これら触媒作用を有する化合物は、単独でも、複数組み合わせて用いることができる。
このときの、前記各触媒の添加量としては、重縮合性単量体に対して1〜10000ppmの割合で1種類または複数添加することができる。
次に、本発明の静電荷像現像用トナー用樹脂粒子分散液を製造する方法について説明する。
本発明の樹脂粒子分散液の製造は、樹脂粒子原料として、重縮合性単量体を含む単量体を水系媒体中で混合し乳化または分散させる乳化または分散工程と、これらの単量体の重合反応を行い樹脂粒子を形成する重合工程と、を経て行われる。
前記乳化または分散工程においては、水系媒体中での重合に際し、重合前の単量体成分に加え、後述する着色剤、離型剤等を予め混合しておくことも可能である。こうすることにより、着色剤や離型剤(ワックス)を取り込んだ形で樹脂粒子を作製することが可能となる。
また、乳化または分散工程においては、重縮合性単量体を含有する油相の平均粒子径を特定の範囲に保つために、共界面活性剤を併用することができる。この共界面活性剤は、所謂ミニエマルジョン重合において、オストワルト熟成を減少させるために添加される。

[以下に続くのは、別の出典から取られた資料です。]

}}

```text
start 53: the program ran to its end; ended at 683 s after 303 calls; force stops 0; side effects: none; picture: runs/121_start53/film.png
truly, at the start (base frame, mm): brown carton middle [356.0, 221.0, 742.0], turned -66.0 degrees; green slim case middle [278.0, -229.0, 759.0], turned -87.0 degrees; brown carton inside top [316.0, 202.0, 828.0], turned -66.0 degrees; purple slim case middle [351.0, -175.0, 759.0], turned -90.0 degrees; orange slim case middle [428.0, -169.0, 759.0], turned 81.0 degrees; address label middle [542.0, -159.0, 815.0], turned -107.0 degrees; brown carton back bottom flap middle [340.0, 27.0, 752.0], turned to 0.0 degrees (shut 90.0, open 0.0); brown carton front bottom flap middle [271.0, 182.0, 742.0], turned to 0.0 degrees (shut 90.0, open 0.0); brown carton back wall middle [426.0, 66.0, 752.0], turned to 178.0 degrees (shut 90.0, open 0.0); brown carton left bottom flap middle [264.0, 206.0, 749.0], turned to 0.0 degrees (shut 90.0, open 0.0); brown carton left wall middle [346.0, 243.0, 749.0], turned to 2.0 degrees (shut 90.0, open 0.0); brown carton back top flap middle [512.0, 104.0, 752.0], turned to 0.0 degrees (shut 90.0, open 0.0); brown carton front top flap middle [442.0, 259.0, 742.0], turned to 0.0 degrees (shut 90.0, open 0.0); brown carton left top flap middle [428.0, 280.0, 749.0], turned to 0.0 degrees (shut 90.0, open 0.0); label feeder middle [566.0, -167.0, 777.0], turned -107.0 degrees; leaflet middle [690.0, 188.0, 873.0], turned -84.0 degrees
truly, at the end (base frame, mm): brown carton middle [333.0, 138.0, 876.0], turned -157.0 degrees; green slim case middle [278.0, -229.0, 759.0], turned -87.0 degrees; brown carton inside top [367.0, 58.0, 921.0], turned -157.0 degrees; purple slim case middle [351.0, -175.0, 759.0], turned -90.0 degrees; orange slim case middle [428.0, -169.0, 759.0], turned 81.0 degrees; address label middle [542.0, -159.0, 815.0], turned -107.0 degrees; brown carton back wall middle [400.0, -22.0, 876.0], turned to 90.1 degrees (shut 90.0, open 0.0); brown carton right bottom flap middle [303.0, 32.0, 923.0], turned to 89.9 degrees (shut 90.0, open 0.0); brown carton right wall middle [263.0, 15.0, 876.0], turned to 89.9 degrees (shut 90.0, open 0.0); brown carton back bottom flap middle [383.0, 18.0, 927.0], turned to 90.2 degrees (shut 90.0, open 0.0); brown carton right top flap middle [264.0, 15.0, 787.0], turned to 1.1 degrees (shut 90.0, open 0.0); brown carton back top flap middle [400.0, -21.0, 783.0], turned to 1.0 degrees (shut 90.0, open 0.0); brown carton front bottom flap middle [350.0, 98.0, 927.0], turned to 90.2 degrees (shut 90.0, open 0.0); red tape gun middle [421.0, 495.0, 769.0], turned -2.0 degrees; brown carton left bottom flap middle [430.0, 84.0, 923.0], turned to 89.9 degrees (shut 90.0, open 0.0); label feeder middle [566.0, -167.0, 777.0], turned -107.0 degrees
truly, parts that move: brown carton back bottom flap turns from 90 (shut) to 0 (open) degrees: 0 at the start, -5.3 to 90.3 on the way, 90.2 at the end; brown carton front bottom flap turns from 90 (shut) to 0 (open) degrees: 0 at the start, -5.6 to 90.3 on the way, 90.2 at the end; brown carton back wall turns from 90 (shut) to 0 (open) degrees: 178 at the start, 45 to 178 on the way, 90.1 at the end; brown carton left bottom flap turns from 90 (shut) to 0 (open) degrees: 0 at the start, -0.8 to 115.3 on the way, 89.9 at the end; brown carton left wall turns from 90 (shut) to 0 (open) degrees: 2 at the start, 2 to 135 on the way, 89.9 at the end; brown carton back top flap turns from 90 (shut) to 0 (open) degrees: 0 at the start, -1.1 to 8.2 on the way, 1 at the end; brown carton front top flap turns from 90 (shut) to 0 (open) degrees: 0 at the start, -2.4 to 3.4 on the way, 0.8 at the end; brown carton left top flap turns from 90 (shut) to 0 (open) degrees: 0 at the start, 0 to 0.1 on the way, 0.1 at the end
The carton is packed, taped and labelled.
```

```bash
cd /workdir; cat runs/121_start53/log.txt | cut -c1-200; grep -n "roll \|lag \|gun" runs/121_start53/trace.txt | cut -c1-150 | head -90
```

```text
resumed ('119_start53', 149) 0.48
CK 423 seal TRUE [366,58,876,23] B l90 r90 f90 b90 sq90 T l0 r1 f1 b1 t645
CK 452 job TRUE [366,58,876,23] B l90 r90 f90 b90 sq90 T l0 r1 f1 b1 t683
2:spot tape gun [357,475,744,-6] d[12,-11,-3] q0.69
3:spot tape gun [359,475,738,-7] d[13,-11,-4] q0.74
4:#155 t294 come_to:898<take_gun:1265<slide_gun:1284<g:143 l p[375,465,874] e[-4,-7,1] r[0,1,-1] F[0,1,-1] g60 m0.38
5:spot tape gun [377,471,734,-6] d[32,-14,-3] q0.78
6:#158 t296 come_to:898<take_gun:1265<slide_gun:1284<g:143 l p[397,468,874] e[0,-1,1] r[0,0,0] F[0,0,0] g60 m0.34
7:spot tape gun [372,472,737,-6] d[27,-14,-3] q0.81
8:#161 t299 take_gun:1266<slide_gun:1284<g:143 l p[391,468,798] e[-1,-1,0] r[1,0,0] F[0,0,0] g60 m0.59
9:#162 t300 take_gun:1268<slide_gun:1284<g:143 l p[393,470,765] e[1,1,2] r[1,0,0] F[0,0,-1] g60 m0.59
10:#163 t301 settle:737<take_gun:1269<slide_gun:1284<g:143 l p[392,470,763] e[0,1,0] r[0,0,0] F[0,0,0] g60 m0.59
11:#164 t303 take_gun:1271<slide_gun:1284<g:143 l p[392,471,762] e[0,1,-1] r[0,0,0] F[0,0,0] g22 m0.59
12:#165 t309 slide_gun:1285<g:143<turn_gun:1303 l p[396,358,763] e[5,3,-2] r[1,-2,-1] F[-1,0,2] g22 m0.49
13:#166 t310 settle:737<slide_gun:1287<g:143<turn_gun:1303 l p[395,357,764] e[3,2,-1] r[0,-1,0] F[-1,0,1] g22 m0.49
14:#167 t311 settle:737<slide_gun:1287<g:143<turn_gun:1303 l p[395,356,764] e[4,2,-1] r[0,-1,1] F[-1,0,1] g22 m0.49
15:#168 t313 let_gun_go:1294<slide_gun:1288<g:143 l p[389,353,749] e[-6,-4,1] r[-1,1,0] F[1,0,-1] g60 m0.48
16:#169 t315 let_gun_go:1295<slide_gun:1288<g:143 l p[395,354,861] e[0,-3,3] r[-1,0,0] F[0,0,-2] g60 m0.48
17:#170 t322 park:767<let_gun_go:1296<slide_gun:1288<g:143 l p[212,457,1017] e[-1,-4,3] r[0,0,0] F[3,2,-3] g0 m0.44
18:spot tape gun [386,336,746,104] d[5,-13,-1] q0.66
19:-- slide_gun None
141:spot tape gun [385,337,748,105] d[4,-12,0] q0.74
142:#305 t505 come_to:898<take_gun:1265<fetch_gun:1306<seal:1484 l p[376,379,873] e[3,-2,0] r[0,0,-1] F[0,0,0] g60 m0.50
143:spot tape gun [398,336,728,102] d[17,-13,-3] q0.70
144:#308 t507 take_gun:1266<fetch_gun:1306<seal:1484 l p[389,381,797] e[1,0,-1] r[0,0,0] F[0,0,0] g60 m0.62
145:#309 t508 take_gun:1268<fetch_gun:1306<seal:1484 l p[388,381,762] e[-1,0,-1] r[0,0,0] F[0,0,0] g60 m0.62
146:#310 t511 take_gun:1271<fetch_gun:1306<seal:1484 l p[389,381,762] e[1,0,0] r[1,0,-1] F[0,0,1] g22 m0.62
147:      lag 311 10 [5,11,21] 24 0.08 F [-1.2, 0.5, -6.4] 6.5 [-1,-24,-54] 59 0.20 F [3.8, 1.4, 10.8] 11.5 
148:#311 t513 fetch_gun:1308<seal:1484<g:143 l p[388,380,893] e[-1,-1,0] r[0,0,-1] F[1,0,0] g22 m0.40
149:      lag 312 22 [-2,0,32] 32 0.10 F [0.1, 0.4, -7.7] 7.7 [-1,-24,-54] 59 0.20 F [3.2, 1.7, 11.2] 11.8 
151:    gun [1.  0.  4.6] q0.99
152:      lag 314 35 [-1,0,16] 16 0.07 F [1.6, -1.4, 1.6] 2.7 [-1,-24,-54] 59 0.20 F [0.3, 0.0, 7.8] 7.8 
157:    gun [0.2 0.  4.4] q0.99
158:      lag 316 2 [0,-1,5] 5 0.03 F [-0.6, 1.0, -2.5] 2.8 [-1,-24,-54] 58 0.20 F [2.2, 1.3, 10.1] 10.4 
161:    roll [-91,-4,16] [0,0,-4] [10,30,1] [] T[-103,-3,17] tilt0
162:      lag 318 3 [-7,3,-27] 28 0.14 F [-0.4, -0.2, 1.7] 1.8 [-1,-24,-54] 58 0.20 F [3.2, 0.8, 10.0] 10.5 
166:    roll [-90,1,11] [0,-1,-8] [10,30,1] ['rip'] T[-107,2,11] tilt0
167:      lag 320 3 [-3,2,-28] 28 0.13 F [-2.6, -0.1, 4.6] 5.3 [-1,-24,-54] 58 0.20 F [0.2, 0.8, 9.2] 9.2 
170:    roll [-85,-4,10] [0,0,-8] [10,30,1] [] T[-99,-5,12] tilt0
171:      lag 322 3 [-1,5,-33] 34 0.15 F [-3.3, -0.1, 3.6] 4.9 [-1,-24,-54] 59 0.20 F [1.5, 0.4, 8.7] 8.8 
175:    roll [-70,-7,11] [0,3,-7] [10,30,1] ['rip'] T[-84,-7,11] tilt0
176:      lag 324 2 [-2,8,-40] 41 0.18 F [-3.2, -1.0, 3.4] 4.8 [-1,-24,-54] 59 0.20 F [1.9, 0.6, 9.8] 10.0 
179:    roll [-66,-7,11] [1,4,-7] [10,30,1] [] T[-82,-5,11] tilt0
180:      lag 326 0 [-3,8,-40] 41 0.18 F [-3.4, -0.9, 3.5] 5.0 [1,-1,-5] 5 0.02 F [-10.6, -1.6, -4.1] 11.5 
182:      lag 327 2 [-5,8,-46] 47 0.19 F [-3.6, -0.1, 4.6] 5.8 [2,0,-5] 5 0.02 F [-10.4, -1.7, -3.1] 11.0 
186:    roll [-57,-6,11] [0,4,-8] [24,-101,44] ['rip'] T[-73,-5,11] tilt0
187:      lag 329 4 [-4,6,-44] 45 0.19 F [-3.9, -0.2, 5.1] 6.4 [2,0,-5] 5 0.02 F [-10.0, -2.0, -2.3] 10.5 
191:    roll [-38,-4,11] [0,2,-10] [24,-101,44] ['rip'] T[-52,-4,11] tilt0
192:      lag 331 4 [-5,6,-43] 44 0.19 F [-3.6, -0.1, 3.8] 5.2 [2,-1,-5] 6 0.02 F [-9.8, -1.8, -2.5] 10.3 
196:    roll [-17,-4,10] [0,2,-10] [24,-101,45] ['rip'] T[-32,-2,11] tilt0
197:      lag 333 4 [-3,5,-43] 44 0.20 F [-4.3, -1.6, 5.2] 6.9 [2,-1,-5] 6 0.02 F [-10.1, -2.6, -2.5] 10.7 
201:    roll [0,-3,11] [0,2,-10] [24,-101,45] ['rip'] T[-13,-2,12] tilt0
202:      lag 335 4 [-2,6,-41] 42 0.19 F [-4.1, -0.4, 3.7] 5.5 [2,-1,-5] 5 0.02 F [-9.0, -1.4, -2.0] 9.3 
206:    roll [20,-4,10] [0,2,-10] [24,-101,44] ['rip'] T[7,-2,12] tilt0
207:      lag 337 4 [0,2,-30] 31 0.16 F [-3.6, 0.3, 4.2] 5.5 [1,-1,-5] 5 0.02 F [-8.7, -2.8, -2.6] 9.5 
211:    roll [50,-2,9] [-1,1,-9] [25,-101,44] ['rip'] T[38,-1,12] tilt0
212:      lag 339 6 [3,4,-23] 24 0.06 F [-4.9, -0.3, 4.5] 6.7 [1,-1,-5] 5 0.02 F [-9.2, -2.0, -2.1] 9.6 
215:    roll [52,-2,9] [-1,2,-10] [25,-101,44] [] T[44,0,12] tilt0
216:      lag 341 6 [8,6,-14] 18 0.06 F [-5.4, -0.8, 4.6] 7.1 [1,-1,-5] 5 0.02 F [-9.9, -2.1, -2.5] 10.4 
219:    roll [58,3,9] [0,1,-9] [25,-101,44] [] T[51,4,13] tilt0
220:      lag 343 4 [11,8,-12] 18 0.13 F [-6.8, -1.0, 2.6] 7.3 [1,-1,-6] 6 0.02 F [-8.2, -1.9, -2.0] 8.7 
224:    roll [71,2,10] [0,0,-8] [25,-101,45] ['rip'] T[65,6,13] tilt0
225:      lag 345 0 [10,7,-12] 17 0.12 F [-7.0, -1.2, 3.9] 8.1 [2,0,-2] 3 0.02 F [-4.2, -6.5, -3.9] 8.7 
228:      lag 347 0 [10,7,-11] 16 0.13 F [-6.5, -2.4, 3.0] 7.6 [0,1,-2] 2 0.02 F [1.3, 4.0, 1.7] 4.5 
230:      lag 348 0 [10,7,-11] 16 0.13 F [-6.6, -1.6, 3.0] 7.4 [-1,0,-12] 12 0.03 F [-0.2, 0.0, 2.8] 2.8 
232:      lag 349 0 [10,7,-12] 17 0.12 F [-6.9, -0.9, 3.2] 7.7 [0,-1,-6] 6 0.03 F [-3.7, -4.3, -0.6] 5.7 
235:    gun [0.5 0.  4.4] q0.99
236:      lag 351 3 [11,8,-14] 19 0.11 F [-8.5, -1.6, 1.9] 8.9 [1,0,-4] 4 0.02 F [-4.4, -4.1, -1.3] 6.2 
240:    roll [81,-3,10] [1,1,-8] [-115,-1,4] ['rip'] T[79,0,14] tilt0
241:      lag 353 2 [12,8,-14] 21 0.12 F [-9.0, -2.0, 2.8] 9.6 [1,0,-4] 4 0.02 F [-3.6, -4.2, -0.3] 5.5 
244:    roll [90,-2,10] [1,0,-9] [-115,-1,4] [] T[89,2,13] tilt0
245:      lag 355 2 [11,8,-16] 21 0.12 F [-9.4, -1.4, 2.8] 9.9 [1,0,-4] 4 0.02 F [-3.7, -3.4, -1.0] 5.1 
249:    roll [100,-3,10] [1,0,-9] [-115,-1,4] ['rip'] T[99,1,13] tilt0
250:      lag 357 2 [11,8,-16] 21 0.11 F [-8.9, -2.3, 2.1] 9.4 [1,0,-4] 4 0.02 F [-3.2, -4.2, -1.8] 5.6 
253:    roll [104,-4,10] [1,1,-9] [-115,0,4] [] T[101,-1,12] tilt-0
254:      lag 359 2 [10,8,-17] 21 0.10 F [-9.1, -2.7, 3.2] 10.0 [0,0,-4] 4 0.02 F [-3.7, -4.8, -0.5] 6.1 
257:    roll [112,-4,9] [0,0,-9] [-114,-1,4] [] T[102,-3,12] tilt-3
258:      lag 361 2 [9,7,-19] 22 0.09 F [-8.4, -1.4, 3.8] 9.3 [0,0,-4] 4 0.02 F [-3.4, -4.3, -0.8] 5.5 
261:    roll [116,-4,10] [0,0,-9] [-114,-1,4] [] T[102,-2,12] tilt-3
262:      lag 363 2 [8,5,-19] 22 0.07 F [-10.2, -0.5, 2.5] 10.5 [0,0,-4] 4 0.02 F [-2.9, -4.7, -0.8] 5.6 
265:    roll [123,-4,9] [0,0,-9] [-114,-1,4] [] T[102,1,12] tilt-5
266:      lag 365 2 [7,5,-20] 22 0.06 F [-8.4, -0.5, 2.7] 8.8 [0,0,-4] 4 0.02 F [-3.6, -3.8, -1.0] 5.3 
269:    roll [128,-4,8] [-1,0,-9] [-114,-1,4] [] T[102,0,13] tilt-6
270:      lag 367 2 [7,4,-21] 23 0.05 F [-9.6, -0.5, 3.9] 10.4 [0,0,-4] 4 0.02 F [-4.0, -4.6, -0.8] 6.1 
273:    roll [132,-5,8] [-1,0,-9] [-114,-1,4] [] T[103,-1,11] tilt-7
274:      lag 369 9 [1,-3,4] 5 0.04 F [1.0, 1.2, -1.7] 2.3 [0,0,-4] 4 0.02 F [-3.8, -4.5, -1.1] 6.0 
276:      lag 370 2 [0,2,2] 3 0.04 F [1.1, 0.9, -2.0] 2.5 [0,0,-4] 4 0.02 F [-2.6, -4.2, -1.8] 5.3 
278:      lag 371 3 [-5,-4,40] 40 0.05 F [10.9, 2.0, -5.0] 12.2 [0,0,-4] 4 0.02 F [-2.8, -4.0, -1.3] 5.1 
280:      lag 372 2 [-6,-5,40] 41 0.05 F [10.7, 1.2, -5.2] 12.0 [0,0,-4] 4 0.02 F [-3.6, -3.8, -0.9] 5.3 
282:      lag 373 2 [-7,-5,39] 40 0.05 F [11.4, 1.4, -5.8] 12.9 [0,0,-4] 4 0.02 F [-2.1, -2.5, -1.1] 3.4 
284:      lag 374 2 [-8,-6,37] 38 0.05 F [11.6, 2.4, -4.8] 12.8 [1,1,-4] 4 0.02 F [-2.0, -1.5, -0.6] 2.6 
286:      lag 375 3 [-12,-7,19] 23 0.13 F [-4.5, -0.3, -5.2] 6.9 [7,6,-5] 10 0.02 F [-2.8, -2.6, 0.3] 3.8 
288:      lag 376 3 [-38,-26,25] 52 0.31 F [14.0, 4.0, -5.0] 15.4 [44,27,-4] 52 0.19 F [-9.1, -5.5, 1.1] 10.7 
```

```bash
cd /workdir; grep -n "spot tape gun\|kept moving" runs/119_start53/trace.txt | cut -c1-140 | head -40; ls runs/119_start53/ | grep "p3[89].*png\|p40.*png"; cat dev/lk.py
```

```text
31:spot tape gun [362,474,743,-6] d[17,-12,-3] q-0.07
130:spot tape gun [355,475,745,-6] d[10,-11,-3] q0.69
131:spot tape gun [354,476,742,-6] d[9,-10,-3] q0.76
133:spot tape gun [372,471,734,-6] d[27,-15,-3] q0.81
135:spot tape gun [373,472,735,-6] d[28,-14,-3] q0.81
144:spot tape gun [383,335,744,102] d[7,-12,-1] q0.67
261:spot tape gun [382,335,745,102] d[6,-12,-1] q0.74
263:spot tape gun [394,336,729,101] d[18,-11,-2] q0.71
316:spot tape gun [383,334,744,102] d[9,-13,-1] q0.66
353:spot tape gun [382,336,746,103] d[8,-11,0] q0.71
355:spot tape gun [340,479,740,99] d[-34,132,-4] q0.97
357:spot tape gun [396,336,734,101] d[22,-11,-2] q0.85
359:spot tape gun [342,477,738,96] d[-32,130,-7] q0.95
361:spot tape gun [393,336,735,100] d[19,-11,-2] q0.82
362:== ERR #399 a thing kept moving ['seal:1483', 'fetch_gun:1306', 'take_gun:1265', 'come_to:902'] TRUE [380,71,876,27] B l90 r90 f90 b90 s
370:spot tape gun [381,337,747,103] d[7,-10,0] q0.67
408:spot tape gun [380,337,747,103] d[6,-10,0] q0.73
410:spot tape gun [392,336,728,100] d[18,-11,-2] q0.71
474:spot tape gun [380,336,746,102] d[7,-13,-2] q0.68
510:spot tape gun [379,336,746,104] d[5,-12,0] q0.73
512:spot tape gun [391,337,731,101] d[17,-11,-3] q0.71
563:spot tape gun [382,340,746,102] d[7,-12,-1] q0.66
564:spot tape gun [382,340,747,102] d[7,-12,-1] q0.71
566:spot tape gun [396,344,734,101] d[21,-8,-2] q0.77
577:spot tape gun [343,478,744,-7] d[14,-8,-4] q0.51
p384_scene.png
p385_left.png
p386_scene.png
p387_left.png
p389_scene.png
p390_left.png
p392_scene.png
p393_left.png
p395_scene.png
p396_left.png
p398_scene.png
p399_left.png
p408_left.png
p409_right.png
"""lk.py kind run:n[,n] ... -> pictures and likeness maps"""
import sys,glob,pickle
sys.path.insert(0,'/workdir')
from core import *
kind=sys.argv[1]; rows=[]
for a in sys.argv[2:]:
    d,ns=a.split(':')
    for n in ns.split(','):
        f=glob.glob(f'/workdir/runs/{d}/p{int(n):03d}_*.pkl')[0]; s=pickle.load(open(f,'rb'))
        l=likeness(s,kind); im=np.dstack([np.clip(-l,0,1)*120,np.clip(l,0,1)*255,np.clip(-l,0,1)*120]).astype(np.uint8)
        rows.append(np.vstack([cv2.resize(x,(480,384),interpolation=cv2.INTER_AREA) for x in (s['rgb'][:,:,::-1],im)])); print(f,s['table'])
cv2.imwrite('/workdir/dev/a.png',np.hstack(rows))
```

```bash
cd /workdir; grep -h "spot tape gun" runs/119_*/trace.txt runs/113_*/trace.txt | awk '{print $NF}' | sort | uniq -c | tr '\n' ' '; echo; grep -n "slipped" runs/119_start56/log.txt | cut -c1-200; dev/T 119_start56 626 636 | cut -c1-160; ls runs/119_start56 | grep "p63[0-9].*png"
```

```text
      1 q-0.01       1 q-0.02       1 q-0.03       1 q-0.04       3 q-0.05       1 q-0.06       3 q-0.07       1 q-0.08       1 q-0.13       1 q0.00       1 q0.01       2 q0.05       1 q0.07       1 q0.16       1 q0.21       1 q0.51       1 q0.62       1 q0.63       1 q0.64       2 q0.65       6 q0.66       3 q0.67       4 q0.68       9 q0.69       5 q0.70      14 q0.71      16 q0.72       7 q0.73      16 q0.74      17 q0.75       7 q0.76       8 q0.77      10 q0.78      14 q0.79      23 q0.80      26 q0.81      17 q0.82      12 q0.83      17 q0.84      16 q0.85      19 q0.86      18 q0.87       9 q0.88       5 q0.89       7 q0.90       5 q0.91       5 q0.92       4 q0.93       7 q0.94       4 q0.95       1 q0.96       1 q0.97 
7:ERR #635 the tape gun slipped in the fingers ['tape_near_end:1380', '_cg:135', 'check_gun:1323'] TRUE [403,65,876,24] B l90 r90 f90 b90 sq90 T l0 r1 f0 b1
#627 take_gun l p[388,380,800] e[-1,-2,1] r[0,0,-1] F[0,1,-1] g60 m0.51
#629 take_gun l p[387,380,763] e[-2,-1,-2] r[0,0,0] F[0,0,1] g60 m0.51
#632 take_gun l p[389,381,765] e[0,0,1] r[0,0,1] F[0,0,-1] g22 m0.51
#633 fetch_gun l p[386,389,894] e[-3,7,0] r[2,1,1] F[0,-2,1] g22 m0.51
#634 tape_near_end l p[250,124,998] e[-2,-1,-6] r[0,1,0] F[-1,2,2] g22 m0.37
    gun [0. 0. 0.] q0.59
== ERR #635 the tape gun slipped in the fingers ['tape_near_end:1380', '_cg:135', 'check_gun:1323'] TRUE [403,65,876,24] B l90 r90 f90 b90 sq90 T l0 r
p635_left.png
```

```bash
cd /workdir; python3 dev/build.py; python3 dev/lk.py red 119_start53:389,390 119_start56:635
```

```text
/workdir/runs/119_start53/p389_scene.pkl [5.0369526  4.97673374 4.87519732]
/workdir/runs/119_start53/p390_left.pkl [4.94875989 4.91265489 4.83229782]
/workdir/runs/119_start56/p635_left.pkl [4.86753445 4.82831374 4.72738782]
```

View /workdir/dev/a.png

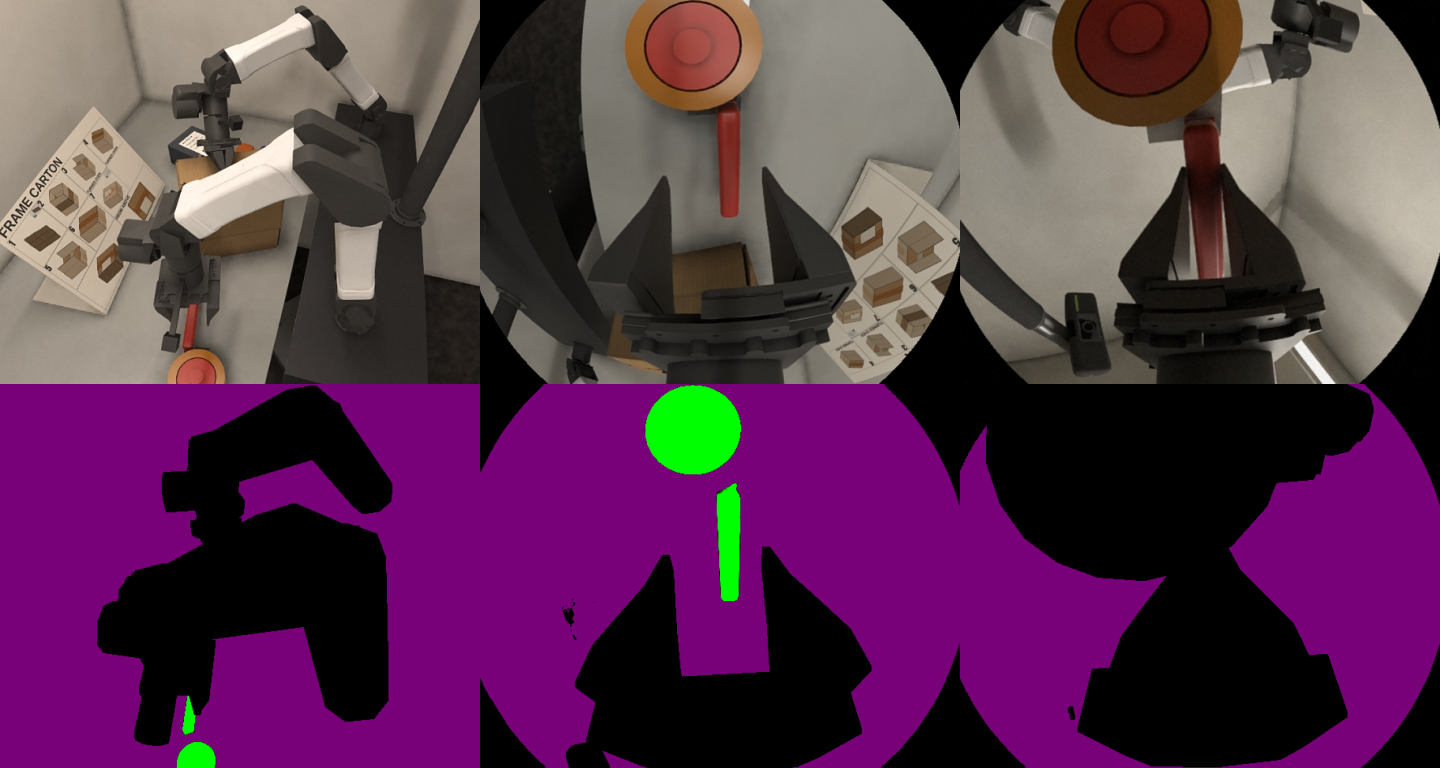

本発明においては、前記混合した単量体に対し共界面活性剤の含有量を0.1〜40質量%の範囲とすることが好ましく、0.1〜30質量%の範囲とすることがより好ましく、0.1〜20質量%の範囲とすることがさらに好ましい。共界面活性剤の含有量が0.1質量%を下回ると、分散液への共界面活性剤配合効果が低減し、分散液中の安定性が保持できず、分散滴径が時間の経過に伴い変化する結果、ラテックス粒子径が大きくなり、その粒子径分布が広くなるばかりか、重合が十分に進まず、得られる樹脂分子量が低くなったり、樹脂分子量分布が広くなってしまう場合がある。また、含有量が40質量%を超えると、分散液中の粘度の制御が困難になったり、単量体の重合機構に影響を与え、目的とする単量体の重縮合やその他の重合が十分に進行しない場合がある。更には、該粒子分散液を使用して製造したトナーにおいて、その定着性や帯電性に悪影響を与えることがある。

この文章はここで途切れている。